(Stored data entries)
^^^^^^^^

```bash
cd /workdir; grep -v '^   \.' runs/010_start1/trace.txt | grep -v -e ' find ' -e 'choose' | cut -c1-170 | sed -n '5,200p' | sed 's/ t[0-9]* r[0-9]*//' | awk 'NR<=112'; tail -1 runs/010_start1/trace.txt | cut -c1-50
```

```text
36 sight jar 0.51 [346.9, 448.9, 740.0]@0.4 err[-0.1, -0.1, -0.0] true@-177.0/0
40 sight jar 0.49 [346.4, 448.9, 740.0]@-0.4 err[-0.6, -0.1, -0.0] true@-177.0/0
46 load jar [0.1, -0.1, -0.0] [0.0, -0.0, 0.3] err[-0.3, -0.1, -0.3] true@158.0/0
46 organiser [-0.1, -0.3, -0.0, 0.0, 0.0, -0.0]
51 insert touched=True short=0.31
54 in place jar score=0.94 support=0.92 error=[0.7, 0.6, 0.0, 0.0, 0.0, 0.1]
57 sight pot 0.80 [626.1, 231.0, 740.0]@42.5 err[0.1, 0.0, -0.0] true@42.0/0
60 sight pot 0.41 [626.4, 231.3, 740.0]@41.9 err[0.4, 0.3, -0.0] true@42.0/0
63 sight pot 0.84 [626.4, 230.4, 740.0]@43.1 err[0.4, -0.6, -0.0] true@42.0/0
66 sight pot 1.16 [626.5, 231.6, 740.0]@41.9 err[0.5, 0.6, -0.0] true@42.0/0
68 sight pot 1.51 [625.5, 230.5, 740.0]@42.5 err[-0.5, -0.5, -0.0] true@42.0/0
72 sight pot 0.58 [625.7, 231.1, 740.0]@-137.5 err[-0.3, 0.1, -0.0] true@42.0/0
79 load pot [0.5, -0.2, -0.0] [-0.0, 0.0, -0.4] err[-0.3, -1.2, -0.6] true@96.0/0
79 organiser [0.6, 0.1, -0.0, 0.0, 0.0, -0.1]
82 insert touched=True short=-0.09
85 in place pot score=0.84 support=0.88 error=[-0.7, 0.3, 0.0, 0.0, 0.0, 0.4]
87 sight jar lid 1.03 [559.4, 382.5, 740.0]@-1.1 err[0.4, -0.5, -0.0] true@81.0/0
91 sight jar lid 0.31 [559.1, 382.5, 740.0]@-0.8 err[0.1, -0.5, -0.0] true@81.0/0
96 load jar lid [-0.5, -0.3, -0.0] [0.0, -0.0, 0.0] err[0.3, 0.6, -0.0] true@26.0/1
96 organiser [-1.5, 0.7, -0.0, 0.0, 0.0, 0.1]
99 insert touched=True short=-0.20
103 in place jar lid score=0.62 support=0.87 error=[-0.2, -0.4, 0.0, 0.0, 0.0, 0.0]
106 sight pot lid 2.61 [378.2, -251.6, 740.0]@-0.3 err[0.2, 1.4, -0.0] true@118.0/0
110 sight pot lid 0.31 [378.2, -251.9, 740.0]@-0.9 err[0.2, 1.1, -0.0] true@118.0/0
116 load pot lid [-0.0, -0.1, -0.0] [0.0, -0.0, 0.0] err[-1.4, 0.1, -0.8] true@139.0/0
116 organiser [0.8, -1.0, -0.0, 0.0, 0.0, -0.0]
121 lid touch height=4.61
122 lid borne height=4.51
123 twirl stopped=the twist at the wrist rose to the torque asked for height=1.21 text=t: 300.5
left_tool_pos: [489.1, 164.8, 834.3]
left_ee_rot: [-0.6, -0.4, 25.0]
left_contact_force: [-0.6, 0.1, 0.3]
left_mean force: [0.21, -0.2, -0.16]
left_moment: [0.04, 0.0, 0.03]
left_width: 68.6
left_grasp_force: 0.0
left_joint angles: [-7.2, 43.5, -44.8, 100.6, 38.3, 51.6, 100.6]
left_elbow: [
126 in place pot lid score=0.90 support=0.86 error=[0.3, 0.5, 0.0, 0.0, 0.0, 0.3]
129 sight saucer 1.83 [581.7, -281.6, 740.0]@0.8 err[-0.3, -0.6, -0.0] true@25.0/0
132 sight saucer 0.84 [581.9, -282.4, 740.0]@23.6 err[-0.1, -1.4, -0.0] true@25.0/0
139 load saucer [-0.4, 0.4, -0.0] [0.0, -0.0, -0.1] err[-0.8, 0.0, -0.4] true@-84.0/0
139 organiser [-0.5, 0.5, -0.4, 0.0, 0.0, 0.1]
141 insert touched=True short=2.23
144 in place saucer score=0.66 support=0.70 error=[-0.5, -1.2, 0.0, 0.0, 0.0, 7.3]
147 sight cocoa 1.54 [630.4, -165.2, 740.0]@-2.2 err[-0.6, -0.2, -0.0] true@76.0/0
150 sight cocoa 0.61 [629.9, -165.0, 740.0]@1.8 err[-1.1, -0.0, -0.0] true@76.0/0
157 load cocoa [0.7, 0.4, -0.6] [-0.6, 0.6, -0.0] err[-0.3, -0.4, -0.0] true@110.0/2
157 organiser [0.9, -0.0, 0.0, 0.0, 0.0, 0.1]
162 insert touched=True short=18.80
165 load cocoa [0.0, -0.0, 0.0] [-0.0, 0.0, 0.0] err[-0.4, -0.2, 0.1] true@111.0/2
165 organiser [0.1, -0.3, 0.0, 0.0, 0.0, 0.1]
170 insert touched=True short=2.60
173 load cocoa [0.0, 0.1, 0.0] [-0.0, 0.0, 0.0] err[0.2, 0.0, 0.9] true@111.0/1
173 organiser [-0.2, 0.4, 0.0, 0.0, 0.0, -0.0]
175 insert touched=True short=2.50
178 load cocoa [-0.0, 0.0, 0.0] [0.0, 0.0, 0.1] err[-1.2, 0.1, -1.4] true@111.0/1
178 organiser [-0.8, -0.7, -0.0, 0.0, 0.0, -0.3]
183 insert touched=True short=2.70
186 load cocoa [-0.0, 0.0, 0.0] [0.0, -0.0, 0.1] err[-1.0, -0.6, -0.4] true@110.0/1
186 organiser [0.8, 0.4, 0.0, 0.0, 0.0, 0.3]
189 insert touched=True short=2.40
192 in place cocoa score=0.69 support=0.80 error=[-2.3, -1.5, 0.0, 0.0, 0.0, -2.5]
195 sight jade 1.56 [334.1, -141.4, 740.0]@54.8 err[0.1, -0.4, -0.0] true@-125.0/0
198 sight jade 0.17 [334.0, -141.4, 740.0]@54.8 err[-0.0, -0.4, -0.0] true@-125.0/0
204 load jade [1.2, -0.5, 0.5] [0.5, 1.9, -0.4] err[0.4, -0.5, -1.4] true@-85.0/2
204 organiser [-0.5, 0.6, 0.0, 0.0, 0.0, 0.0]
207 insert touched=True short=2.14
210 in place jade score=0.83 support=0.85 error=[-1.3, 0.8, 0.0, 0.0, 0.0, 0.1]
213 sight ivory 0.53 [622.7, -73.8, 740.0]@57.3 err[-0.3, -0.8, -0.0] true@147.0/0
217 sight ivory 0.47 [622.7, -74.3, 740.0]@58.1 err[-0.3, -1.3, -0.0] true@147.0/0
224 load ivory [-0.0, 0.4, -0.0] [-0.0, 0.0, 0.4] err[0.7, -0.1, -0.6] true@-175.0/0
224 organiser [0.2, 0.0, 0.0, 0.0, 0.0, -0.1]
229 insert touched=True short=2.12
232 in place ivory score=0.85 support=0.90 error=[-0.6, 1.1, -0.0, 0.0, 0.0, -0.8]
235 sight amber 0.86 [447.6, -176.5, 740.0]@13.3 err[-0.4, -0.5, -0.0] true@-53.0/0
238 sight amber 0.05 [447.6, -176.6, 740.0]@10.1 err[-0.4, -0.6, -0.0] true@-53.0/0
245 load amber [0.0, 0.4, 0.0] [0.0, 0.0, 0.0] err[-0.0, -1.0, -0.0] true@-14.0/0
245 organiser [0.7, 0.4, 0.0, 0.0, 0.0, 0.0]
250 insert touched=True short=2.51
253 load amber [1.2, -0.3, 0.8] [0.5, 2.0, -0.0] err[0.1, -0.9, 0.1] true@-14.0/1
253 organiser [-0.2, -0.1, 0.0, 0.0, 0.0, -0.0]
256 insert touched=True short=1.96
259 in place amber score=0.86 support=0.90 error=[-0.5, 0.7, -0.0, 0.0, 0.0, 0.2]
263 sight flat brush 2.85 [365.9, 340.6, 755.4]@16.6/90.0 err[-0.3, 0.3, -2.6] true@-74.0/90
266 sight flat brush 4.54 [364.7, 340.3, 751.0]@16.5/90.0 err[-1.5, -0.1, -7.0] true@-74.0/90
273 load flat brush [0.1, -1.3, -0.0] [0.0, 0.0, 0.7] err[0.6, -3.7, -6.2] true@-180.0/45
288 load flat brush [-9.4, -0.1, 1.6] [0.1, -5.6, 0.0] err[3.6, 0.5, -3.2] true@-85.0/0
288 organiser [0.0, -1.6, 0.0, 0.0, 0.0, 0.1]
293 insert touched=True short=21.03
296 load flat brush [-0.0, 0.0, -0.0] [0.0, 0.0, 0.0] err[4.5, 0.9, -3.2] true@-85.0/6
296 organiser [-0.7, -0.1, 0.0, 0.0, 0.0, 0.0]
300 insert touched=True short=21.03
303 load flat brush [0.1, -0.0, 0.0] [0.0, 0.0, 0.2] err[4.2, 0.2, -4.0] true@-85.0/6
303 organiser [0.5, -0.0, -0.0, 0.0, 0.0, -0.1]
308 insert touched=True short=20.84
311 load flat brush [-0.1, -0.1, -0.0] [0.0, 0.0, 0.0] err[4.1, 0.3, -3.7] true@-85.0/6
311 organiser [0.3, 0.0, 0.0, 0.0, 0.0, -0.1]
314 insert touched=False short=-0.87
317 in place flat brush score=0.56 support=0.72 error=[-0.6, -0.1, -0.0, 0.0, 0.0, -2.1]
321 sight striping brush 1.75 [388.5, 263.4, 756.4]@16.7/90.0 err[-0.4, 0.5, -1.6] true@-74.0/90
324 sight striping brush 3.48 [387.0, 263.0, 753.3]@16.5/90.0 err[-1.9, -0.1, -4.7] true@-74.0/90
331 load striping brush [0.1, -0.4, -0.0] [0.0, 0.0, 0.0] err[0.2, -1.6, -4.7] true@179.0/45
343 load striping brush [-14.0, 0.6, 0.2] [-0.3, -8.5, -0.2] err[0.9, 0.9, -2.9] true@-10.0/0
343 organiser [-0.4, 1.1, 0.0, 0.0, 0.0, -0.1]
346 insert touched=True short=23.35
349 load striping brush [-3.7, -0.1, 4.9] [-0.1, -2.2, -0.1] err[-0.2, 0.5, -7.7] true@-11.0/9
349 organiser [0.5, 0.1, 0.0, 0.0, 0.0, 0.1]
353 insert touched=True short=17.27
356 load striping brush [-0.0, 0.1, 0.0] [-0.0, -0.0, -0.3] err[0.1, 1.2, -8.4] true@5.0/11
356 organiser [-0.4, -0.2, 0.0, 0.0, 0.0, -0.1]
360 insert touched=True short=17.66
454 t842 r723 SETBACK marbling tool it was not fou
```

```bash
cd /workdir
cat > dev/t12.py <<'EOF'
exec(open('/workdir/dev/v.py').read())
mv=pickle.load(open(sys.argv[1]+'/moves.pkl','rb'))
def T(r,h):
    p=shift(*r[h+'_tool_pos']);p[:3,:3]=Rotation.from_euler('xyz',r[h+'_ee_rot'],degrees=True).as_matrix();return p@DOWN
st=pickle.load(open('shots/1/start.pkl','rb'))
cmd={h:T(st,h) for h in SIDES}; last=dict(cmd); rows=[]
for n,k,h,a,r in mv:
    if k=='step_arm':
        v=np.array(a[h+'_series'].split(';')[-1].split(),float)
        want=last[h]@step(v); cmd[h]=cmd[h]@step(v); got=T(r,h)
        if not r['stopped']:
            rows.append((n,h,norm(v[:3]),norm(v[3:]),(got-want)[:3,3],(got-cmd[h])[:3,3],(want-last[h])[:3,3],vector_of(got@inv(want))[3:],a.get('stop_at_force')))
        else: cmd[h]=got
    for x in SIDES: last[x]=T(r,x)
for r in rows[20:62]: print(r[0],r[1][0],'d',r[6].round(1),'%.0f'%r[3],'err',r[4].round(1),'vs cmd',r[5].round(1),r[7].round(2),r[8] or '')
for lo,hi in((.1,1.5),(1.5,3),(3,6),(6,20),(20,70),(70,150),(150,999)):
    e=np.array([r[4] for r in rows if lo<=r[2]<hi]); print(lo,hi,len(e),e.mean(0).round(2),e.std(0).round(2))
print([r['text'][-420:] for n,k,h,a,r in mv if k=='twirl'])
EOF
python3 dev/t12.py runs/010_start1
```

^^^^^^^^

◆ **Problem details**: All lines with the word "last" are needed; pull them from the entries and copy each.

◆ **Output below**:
cmd={h:T(st,h) for h in SIDES}; last=dict(cmd); rows=[]
        want=last[h]@step(v); cmd[h]=cmd[h]@step(v); got=T(r,h)
            rows.append((n,h,norm(v[:3]),norm(v[3:]),(got-want)[:3,3],(got-cmd[h])[:3,3],(want-last[h])[:3,3],vector_of(got@inv(want))[3:],a.get('stop_at_force')))
    for x in SIDES: last[x]=T(r,x)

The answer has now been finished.